- Emma Location within North Carolina Emma Location within the United States
- Coordinates: 35°36′07″N 82°35′45″W﻿ / ﻿35.60194°N 82.59583°W
- Country: United States
- State: North Carolina
- County: Buncombe

Area
- • Total: 1.09 sq mi (2.82 km^{2})
- • Land: 1.09 sq mi (2.82 km^{2})
- • Water: 0 sq mi (0.00 km^{2})
- Elevation: 2,179 ft (664 m)

Population (2020)
- • Total: 2,174
- • Density: 2,000/sq mi (772/km^{2})
- Time zone: UTC-5 (Eastern (EST))
- • Summer (DST): UTC-4 (EDT)
- ZIP Code: 28806 (Asheville)
- Area code: 828
- FIPS code: 37-21260
- GNIS feature ID: 2812778

= Emma, North Carolina =

Emma is an unincorporated community and census-designated place (CDP) in Buncombe County, North Carolina, United States. It was first listed as a CDP in the 2020 census with a population of 2,174.

The community is in central Buncombe County, bordered to the east and south by the city of Asheville, the county seat, and to the north by Woodfin.

==Demographics==

Historical population
| Census | Pop. | Note | %± |
| 2020 | 2,174 |  | — |
U.S. Decennial Census 2020

===2020 census===

As of the 2020 census, Emma had a population of 2,174. The median age was 35.4 years. 24.6% of residents were under the age of 18 and 10.9% of residents were 65 years of age or older. For every 100 females there were 96.2 males, and for every 100 females age 18 and over there were 97.5 males age 18 and over.

100.0% of residents lived in urban areas, while 0.0% lived in rural areas.

There were 815 households in Emma, of which 34.5% had children under the age of 18 living in them. Of all households, 36.9% were married-couple households, 24.3% were households with a male householder and no spouse or partner present, and 30.7% were households with a female householder and no spouse or partner present. About 30.3% of all households were made up of individuals and 11.4% had someone living alone who was 65 years of age or older.

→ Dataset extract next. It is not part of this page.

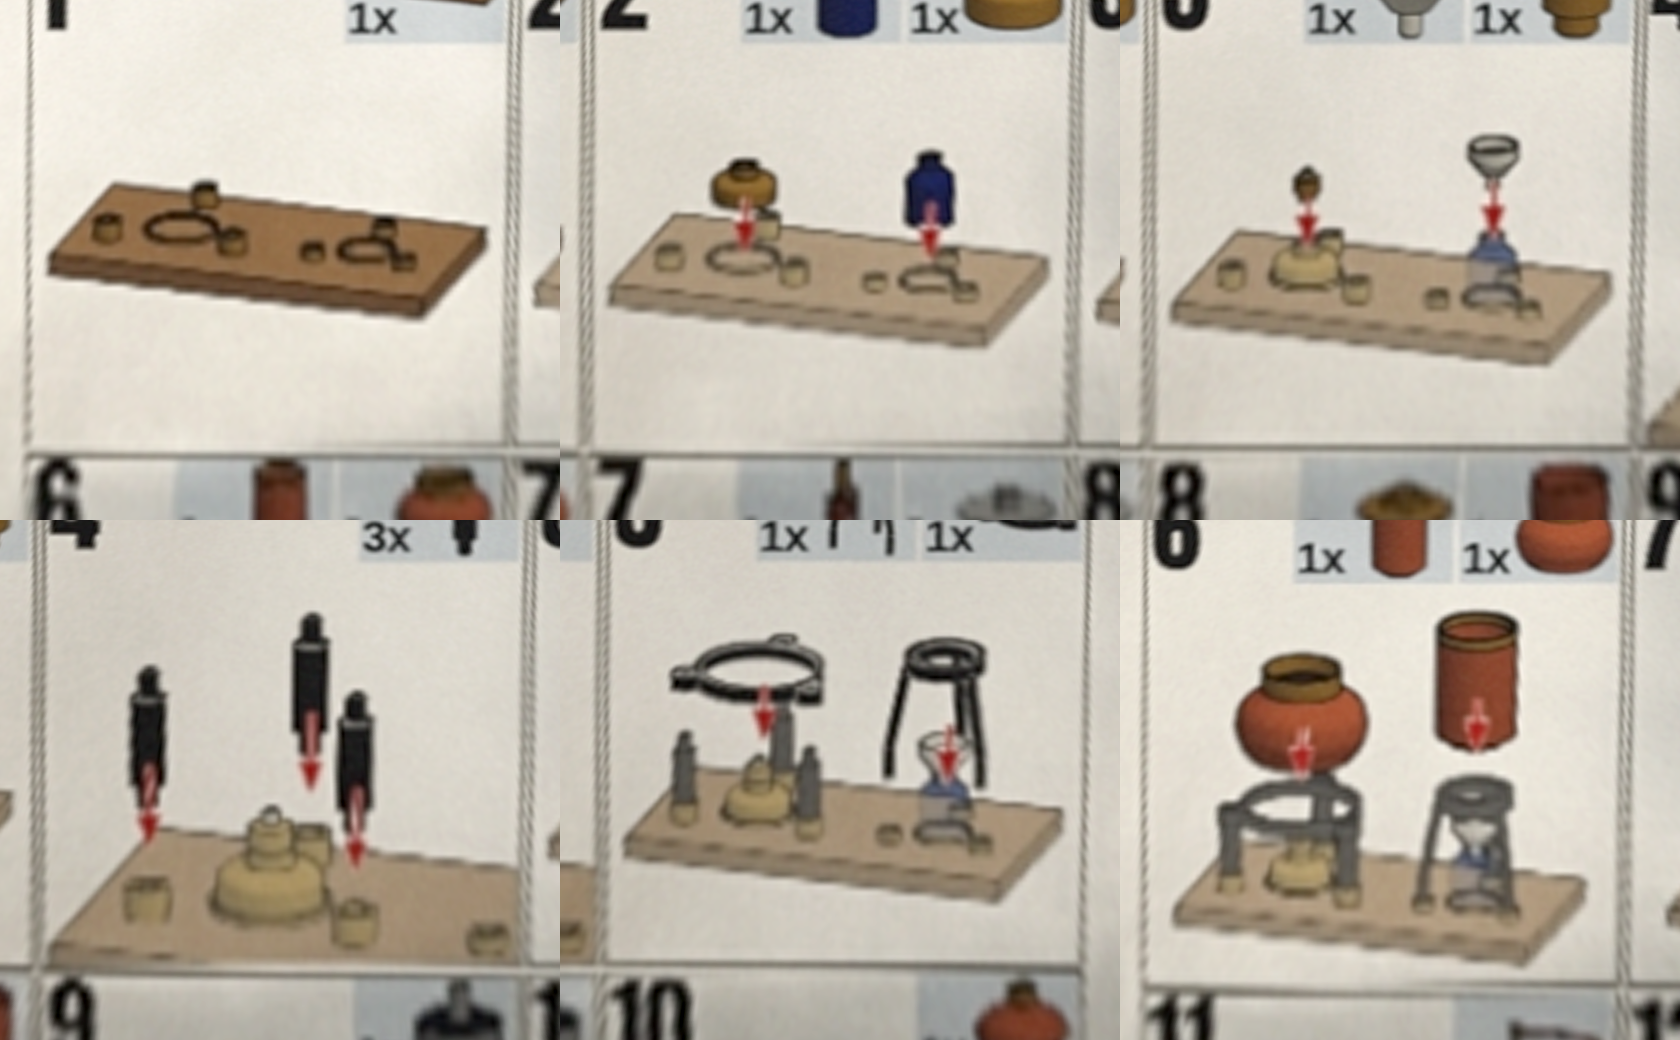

There were 872 housing units, of which 6.5% were vacant. The homeowner vacancy rate was 0.0% and the rental vacancy rate was 3.9%.

Emma CDP, North Carolina - Demographic Profile (NH = Non-Hispanic)
| Race / Ethnicity | Pop 2020 | % 2020 |
|---|---|---|
| White alone (NH) | 980 | 45.08% |
| Black or African American alone (NH) | 116 | 5.34% |
| Native American or Alaska Native alone (NH) | 12 | 0.55% |
| Asian alone (NH) | 3 | 0.14% |
| Pacific Islander alone (NH) | 0 | 0.00% |
| Some Other Race alone (NH) | 7 | 0.32% |
| Mixed Race/Multi-Racial (NH) | 65 | 2.99% |
| Hispanic or Latino (any race) | 991 | 45.58% |
| Total | 2,174 | 100.00% |

Note: the US Census treats Hispanic/Latino as an ethnic category. This table excludes Latinos from the racial categories and assigns them to a separate category. Hispanics/Latinos can be of any race.